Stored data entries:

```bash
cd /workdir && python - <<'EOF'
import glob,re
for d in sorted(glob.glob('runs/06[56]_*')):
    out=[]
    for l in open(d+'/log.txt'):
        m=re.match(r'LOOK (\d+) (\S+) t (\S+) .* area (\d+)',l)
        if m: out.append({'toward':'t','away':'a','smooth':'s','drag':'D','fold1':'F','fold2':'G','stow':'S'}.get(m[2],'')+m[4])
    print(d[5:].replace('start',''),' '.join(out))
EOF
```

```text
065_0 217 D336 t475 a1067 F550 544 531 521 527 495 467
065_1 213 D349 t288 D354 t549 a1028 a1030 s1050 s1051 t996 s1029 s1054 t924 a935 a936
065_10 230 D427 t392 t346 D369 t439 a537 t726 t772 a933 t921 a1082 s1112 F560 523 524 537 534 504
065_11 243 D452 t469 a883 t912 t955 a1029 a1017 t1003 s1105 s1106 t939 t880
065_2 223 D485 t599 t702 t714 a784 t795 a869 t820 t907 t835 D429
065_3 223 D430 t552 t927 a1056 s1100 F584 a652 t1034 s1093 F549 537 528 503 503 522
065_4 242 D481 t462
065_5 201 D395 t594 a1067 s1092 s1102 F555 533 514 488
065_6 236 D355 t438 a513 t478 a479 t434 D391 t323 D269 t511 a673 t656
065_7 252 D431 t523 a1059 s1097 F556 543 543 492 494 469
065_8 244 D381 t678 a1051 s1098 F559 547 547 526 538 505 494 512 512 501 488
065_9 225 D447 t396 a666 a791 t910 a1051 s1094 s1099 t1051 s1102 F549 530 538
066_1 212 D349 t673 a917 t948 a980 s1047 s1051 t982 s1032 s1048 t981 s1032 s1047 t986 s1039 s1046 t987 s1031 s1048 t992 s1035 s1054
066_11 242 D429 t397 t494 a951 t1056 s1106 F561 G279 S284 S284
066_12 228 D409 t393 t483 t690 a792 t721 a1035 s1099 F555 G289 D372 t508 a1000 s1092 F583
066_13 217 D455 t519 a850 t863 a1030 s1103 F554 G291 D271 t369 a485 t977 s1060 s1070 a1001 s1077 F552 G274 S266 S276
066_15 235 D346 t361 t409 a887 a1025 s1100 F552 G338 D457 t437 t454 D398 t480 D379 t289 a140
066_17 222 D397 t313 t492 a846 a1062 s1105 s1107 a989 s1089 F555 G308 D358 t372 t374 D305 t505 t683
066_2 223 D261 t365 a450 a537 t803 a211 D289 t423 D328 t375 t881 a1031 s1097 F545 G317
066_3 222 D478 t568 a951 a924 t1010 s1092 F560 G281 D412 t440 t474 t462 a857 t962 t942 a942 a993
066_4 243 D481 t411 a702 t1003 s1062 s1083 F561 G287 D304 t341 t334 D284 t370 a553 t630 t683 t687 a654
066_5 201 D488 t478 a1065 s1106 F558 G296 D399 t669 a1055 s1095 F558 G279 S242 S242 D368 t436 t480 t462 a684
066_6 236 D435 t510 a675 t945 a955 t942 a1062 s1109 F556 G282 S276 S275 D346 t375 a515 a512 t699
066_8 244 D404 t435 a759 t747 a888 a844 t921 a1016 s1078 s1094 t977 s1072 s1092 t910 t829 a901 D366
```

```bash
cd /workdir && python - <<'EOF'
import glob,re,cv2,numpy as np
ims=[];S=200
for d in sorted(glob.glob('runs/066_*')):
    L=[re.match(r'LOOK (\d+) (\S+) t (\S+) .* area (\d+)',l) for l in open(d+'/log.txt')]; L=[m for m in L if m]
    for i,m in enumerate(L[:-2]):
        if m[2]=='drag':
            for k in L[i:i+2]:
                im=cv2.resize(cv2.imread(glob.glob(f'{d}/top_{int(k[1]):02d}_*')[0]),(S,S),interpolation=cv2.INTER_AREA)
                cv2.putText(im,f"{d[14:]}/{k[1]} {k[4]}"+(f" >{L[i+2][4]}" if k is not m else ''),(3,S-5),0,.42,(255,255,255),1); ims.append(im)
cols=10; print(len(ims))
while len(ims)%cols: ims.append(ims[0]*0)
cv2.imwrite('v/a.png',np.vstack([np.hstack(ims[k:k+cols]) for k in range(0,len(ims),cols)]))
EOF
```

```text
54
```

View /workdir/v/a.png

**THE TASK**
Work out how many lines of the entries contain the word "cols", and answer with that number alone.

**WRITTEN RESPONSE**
3